What we really need to fix about the CPF

Giving CPF account holders the free choice to decide what to do with their own retirement savings is the key.

In the midst of all the recent debates on the Central Provident Fund (CPF), and the government’s moves of raising the CPF minimum sum and enforcing a compulsory annuity scheme on all account holders, we must go back to the fundamental principle behind the CPF — that it is a compulsory savings plan for retirement.

The key issue, therefore, is that we must allow CPF account holders the free choice to decide whether to withdraw everything at 55, or opt into an annuity scheme, or opt for something in between.

If CPF account holders think they can benefit from the annuity if they live long well beyond 80 years of age, let them do so. If they want to withdraw their retirement savings in toto to invest in a private scheme that provides for a higher yield of annuities, let them do so.

CPF account holders do not withdraw their savings just for reasons of pleasure and holidays, although it is perfectly their right to do so. Health care costs, for themselves, for family members, for rare diseases, for their children’s further education — these are the things Singaporeans need to spend on in this non-welfare state system.

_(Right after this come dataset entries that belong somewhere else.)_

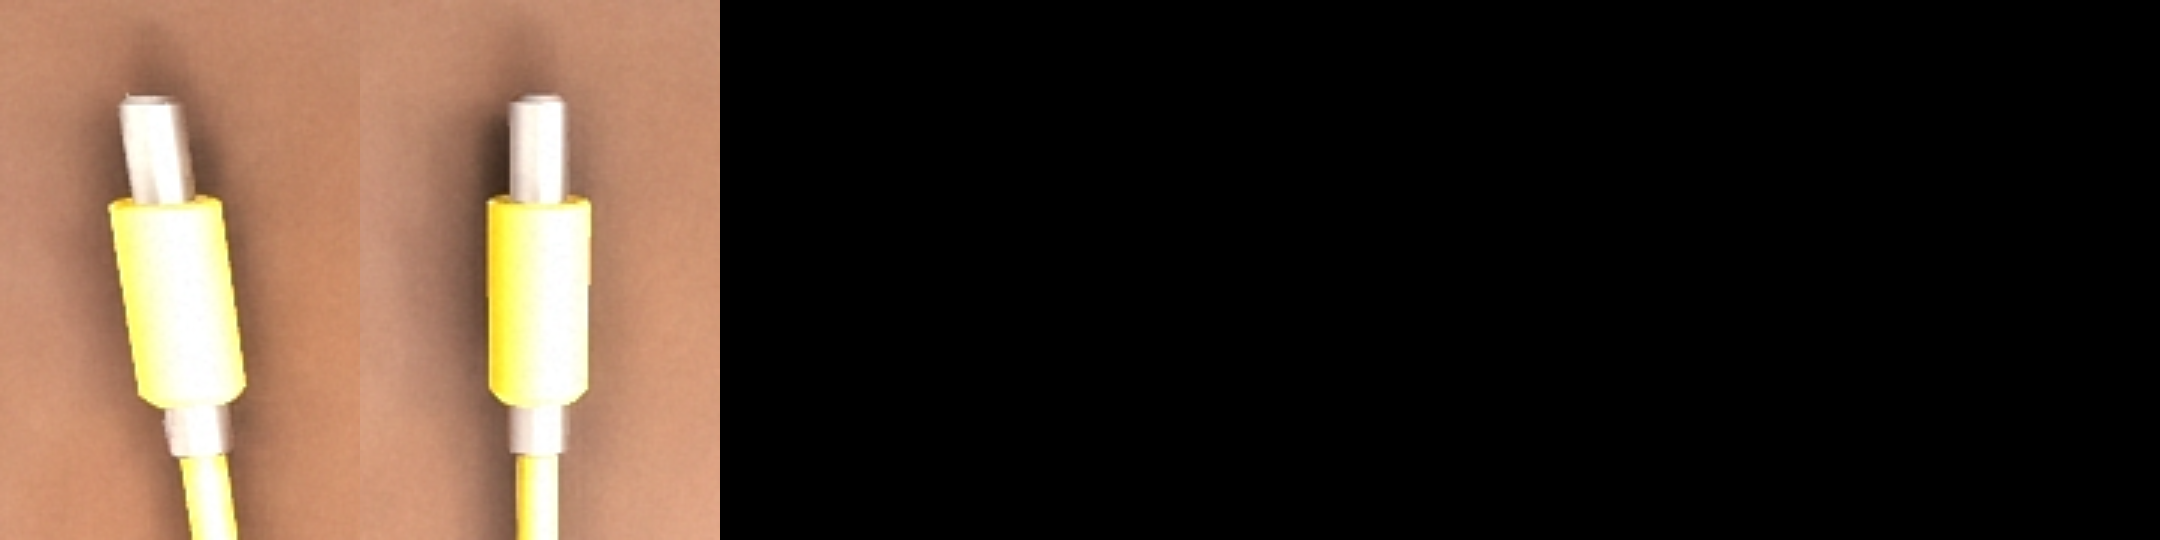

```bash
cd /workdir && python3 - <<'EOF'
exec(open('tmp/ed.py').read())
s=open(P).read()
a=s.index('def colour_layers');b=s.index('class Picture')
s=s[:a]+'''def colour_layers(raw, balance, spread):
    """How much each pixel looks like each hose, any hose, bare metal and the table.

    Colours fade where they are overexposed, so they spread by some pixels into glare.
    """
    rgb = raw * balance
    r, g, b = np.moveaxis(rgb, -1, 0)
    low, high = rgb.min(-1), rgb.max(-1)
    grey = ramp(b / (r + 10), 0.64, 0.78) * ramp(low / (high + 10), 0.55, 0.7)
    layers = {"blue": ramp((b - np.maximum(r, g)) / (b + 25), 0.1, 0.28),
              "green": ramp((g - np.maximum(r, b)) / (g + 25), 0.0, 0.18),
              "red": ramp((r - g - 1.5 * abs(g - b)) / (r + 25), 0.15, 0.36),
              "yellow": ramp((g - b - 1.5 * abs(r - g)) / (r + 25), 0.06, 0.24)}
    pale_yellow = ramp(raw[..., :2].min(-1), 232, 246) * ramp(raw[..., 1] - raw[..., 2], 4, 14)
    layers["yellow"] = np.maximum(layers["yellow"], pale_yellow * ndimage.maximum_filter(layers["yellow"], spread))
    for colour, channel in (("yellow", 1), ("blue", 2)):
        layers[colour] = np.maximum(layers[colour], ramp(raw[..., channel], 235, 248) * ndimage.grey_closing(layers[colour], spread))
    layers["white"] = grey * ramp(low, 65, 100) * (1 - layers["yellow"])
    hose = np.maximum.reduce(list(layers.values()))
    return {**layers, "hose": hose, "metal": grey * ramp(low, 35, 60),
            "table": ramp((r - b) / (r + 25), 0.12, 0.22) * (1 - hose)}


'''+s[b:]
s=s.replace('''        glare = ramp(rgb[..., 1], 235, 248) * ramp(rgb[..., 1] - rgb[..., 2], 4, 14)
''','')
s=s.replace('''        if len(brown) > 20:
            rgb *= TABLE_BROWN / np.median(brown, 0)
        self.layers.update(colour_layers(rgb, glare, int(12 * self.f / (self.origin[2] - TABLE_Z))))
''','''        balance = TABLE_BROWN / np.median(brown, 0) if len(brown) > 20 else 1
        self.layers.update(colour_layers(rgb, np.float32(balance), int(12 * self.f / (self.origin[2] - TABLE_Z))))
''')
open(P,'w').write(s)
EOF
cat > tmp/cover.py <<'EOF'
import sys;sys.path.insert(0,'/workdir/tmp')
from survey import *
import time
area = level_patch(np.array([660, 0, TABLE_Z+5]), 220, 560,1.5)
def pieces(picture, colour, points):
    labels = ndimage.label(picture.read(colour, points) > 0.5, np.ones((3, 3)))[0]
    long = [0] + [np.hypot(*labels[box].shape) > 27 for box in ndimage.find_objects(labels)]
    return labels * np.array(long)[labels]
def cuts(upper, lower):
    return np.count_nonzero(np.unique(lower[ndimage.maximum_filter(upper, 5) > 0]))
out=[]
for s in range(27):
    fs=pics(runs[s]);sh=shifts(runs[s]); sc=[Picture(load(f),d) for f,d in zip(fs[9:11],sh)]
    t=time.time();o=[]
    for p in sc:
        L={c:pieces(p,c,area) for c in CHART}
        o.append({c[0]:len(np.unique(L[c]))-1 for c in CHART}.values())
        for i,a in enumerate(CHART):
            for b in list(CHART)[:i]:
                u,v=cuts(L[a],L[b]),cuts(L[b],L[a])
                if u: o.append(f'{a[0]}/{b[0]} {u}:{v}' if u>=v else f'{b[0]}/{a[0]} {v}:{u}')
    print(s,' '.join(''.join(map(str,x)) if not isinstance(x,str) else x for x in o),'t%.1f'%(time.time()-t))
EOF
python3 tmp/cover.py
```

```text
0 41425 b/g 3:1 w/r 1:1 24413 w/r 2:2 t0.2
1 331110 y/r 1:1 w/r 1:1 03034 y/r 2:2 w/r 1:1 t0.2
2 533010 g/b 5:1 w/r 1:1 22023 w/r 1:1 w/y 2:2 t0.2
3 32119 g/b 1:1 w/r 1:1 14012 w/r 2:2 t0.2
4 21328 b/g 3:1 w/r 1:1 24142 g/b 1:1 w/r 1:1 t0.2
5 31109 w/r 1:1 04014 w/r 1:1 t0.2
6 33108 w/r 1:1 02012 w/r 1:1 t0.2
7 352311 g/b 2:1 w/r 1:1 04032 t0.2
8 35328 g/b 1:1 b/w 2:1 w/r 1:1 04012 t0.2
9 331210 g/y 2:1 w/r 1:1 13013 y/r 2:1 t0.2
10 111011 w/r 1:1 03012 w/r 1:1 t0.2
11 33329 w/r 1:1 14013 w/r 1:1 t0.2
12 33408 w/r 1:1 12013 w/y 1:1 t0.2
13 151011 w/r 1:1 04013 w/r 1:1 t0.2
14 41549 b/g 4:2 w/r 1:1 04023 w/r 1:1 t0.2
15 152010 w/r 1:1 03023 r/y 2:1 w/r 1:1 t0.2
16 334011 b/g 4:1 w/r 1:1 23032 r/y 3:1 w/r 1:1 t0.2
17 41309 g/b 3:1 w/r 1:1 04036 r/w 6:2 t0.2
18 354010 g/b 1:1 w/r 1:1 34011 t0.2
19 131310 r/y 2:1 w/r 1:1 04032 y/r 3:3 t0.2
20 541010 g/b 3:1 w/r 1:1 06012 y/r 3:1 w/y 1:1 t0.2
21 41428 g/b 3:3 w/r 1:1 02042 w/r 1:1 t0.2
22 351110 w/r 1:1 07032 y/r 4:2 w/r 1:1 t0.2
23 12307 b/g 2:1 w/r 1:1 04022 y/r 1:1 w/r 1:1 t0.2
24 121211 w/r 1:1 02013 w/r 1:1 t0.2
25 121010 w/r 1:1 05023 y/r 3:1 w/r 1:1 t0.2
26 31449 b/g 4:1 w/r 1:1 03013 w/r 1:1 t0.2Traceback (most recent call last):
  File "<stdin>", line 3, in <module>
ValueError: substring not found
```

Compulsory annuity scheme for CPF: where is the justification?

So why is there a need for a compulsory annuity scheme for CPF? Where is the statistical substantiation that a mandatory annuity is needed across the board — is there a substantial enough proportion of the population that has such a dire lack of savings that warrants this? Is there such a substantial proportion of the population that is proven to be absolutely incapable of planning their retirement financially?

Our policy working group has not seen any such analysis or evidencing that typically accompanies government policymaking. Without this information, it is understandable why Singaporeans simply cannot accept the latest changes to the CPF.

Since the government has said that it is helping Singaporeans plan for retirement, then we would need to know — how were the projections for the minimum sum and the monthly annuity worked out? We don’t believe it is out in the public domain.

This brings us to the issue of income replacement rate (IRR) — what percentage of a worker’s income should we replace when he or she retires? Note that the higher the IRR, the greater the present burden on the worker who is at the threshold of retirement. The 2012 Chia and Tsui study on the IRR,[1] typically cited by the government, reported that the median male earner will be able to replace 70% of his wages when he retires, and female workers 64%. But these are the result of their academic study — it is not the government’s planning target, of which we have not been informed.

This makes the compulsory annuity scheme like a straitjacket for a madman — you are forced wear it to restrain yourself, so that you would not hurt yourself and those around you, we are told. But what if you are not a madman in the first place? What if you’ve been wrongfully diagnosed as a madman?

Management of the CPF funds

Then there are the issues about how the government should manage the CPF funds.

Our sovereign wealth funds should raise capital from international capital markets.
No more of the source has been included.